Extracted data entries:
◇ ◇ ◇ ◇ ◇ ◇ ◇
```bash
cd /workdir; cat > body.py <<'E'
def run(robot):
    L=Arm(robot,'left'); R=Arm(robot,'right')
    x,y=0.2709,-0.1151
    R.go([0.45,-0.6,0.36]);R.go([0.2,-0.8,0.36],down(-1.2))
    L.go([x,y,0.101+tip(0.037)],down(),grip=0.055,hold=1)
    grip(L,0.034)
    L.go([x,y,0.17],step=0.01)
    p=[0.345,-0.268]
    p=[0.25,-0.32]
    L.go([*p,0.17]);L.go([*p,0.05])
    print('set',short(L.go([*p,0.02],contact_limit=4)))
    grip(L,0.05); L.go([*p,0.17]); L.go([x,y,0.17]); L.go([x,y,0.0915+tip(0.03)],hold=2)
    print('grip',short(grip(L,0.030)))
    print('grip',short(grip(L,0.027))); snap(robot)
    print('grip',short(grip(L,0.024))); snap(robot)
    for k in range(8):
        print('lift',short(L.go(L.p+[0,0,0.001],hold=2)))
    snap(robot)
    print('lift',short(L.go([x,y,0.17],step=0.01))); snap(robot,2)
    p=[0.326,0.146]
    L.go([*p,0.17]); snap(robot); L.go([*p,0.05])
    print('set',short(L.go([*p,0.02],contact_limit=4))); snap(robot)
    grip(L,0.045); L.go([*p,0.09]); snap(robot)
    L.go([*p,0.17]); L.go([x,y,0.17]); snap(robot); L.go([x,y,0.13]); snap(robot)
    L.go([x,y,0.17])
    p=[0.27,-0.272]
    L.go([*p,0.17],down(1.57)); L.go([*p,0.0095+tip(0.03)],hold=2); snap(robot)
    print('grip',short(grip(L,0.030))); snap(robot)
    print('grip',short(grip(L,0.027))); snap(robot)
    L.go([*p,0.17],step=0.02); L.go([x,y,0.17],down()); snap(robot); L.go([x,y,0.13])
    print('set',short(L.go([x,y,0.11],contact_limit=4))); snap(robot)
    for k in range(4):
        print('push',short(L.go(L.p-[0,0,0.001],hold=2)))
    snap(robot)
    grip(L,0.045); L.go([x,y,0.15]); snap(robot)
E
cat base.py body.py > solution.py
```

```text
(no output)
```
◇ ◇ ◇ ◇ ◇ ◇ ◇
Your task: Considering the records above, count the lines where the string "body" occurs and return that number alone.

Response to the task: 2